The problem, however, is that natural light helices are much bigger than the tiny target molecules and so the direction the light spins is barely ‘felt’ by the molecules. The upshot is that this approach can only detect the differences from very weak non-dipole, or magnetic field, interactions between enantiomers, meaning precise results are hard to come by.
Now, Olga Smirnova’s lab at the Max Born Institute in Berlin, Germany, with colleagues in Israel and Italy, may have overcome this obstacle. They have theorised a new form of synthetic light that is encoded with chirality and acts as a chiral ‘object’ or photonic reagent. Instead of relying on the helical structure of light to detect weak non-dipole interactions, the researchers simulated light with new optical fields in which the electrical field ‘draws’ a chiral trajectory in time, essentially enabling strong optical responses that are sensitive to different enantiomers.
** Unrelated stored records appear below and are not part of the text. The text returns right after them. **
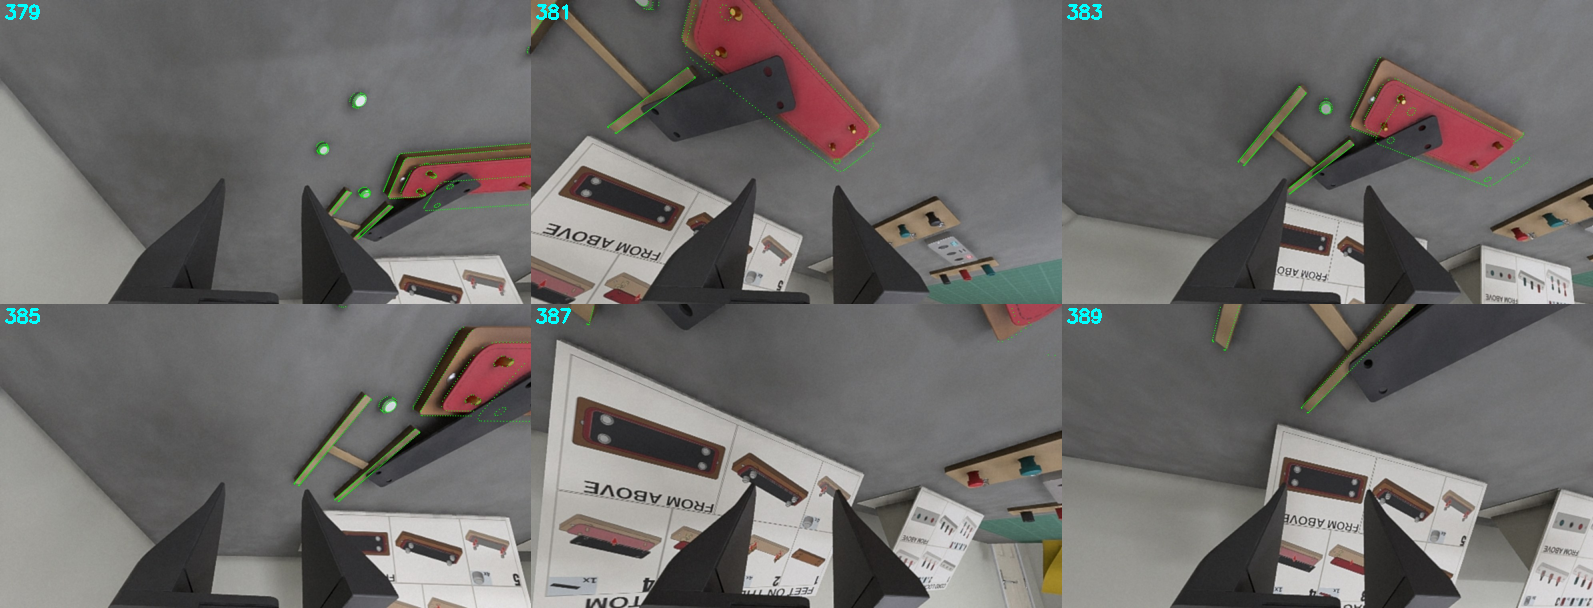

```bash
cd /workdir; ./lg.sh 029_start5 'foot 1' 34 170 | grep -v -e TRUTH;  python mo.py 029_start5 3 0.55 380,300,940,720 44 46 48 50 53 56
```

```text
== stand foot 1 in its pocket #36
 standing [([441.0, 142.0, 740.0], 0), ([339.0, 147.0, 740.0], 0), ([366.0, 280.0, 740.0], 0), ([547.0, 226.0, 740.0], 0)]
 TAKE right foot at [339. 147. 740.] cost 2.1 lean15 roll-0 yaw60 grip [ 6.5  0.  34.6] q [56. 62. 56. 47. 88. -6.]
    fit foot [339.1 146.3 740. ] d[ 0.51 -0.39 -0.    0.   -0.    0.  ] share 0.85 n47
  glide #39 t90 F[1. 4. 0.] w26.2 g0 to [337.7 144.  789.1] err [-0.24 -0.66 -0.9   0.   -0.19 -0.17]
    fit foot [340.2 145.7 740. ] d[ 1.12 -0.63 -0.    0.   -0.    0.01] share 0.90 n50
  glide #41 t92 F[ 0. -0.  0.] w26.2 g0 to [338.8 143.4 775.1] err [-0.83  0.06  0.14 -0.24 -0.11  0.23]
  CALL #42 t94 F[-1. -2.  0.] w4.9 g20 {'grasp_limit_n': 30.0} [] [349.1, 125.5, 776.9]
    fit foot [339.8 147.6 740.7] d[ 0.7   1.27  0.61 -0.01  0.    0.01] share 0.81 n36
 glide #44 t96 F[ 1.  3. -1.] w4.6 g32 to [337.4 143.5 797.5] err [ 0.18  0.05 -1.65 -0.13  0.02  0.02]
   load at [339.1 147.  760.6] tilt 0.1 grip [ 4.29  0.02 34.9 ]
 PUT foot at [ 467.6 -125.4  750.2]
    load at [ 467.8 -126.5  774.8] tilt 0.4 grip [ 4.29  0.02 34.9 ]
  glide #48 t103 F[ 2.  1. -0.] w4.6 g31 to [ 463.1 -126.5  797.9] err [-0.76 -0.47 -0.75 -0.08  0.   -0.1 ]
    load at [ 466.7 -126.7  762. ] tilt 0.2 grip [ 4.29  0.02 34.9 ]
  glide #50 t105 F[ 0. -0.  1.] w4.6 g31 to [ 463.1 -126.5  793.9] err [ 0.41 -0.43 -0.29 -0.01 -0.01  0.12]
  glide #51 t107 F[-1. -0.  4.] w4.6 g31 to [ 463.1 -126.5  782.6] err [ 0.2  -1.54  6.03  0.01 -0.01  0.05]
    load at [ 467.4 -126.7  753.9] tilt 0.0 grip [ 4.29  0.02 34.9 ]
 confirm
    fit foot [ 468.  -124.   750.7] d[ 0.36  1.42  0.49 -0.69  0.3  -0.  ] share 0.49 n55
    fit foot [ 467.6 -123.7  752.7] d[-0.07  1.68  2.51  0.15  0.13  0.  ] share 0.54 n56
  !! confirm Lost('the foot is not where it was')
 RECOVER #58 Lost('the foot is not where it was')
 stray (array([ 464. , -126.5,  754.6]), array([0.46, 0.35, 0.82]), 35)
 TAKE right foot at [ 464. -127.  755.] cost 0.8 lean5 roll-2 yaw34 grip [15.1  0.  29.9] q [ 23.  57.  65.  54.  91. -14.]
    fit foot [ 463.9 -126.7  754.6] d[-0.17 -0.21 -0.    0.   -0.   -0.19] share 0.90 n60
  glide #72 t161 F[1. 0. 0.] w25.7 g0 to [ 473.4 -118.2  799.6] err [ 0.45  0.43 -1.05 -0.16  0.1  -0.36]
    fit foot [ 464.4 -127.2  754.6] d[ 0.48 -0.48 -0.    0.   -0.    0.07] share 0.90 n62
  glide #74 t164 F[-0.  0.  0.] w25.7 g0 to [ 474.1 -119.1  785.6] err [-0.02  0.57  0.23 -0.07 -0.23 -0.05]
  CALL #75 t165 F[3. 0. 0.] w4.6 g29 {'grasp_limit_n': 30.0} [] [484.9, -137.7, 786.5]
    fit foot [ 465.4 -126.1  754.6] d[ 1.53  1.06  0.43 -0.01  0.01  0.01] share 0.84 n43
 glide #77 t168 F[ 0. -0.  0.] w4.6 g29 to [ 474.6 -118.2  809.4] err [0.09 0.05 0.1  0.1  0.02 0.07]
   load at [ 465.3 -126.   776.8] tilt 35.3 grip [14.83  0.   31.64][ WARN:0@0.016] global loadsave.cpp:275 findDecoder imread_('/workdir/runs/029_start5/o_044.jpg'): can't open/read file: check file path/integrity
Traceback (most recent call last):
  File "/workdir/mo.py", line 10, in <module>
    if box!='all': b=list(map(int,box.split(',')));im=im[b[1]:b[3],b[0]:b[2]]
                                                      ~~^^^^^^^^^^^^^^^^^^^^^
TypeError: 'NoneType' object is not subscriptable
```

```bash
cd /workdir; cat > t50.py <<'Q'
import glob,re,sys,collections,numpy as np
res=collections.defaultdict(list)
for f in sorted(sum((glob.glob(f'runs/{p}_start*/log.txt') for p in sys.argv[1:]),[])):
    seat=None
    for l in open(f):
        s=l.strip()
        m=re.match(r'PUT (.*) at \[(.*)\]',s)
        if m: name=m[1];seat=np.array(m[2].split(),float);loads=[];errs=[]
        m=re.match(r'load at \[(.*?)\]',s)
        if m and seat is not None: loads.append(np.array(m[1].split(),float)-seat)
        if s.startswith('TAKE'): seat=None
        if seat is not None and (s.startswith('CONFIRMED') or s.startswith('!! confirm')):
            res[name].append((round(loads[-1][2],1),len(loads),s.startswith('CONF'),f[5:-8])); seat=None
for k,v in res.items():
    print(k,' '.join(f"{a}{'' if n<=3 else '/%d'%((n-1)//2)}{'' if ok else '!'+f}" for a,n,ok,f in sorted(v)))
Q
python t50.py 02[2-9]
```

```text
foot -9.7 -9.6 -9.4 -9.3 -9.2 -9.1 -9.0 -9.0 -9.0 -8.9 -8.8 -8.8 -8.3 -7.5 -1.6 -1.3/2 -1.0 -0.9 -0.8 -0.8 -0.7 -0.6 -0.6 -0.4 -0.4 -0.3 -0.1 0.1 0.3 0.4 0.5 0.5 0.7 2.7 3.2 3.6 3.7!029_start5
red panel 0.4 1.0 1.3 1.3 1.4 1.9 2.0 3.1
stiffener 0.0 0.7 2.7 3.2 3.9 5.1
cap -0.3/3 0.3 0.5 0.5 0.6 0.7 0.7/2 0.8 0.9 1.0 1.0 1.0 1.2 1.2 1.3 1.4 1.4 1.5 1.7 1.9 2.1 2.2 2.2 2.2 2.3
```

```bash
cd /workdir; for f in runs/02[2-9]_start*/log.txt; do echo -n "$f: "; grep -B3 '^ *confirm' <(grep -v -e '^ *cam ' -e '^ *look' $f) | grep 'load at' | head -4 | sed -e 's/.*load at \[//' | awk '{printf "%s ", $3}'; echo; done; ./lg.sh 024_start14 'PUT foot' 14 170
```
‘Synthetic chiral light interacts with chiral matter extremely efficiently – it allows us to force one molecular enantiomer to emit bright light at certain harmonic frequencies, while its mirror twin remains completely dark,’ explains study co-author David Ayuso, a member of Smirnova’s lab. ‘Which of the two enantiomers emits this bright light remains under our complete control.’ Furthermore, the team showed that the method’s sensitivity to distinguish opposite enantiomers can reach the ultimate efficiency limit.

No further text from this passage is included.